上諏訪のお婆
どんな伝承か
上諏訪の山手にある岡村の南沢に、太郎兵衛婆さという老女が住んでいた。ある日、霧が峰近くの山へ薪を採りに行くと、どこからか天狗が現れた。婆さがおびえていると、天狗は懐から手紙を取り出し、向こうの山にいる天狗のもとへ届けてほしいと頼んだ。言われたとおり目を閉じると、体が軽く浮くように感じ、気づくと別の天狗の前にいた。その天狗は手紙を読み、上諏訪はいま火祭りの最中で大火事だが、お前の家だけは残しておいたと告げた。婆さが急いで戻ると村はすっかり焼けていたが、なぜか彼女の家だけは風向きが変わって焼け残っていたという。
※伝承地の場所は必ずしも正確ではありません
出典の文献について
河童・天狗・妖怪――民俗随筆(武田静澄・武田静澄・民俗随筆・昭和)
武田静澄『河童・天狗・妖怪―民俗随筆』。
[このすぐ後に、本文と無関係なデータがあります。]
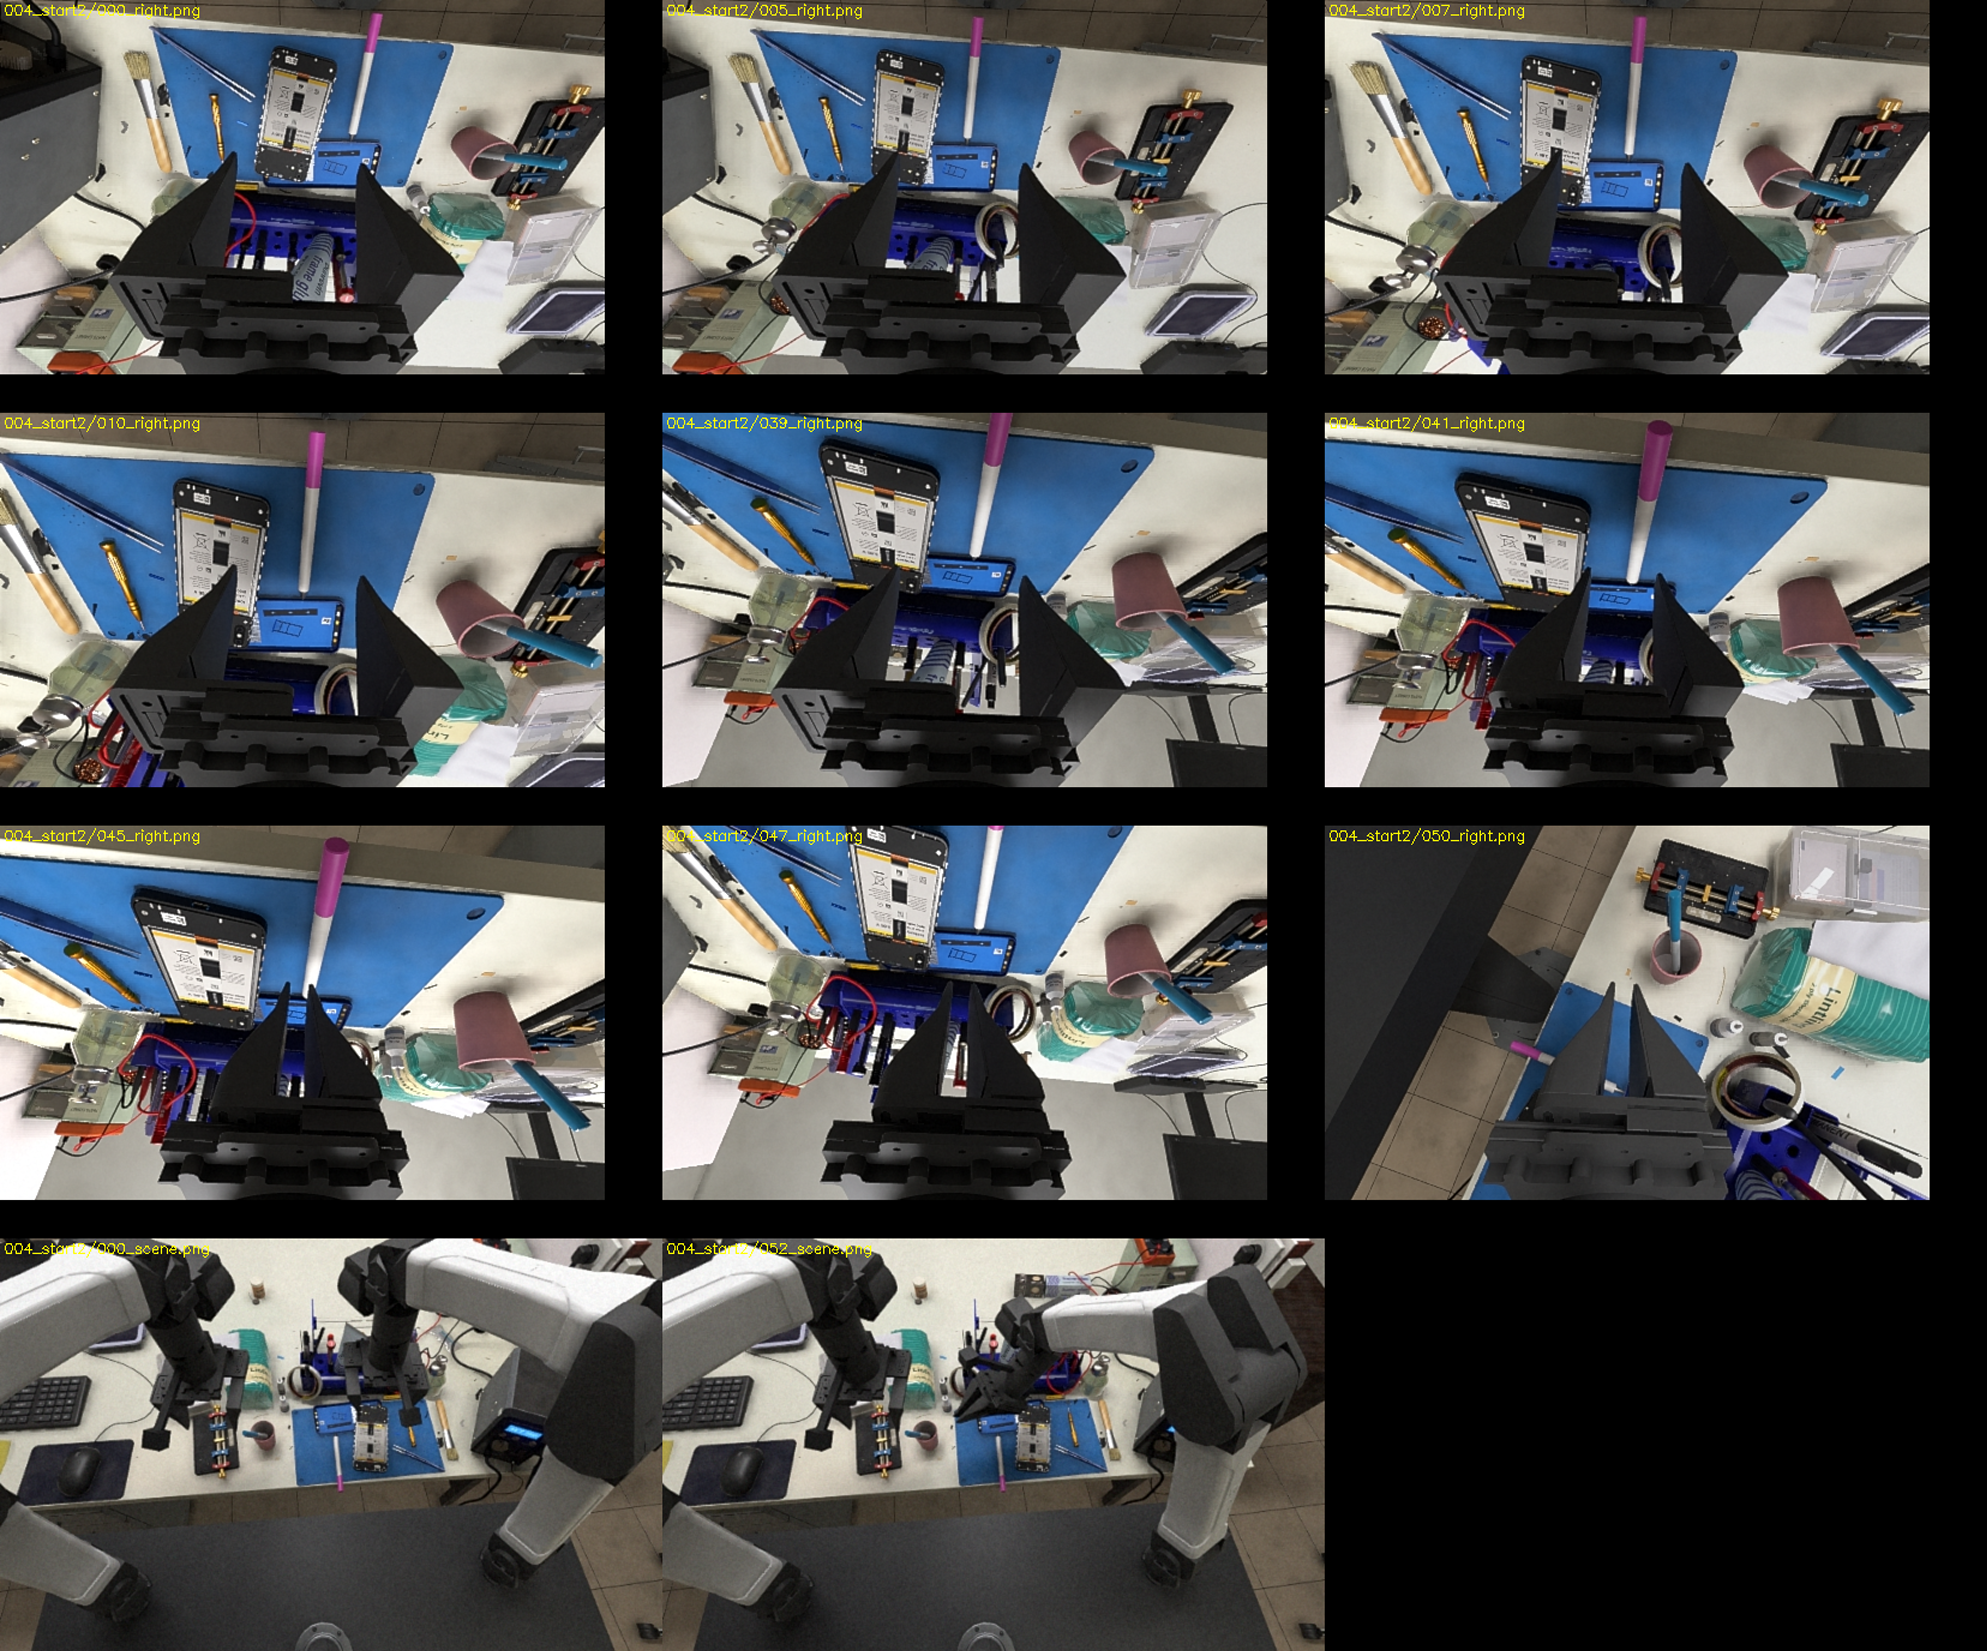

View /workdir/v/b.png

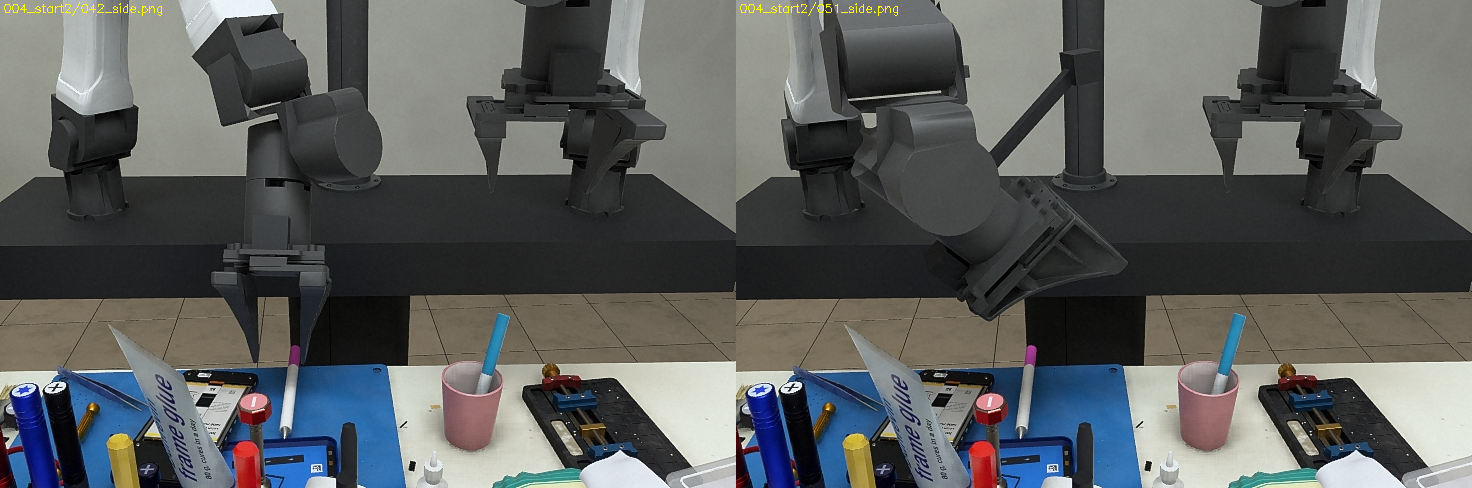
全国の妖怪伝承を天狗・河童・ざしき童子・妖怪心理の四部で随筆風に集成する。天狗篇では天狗の団扇・誕生、祈禱くらべ、天狗に憑かれた女、幻術つかい、神かくし、天狗にさらわれた人々(お庭番のゆくえ・天から降った男・ふたり夫・天狗六兵衛・おかんの末路)、神かくしにあう心理、ぐひん餅と山荒れ、天狗の相撲場などを収める。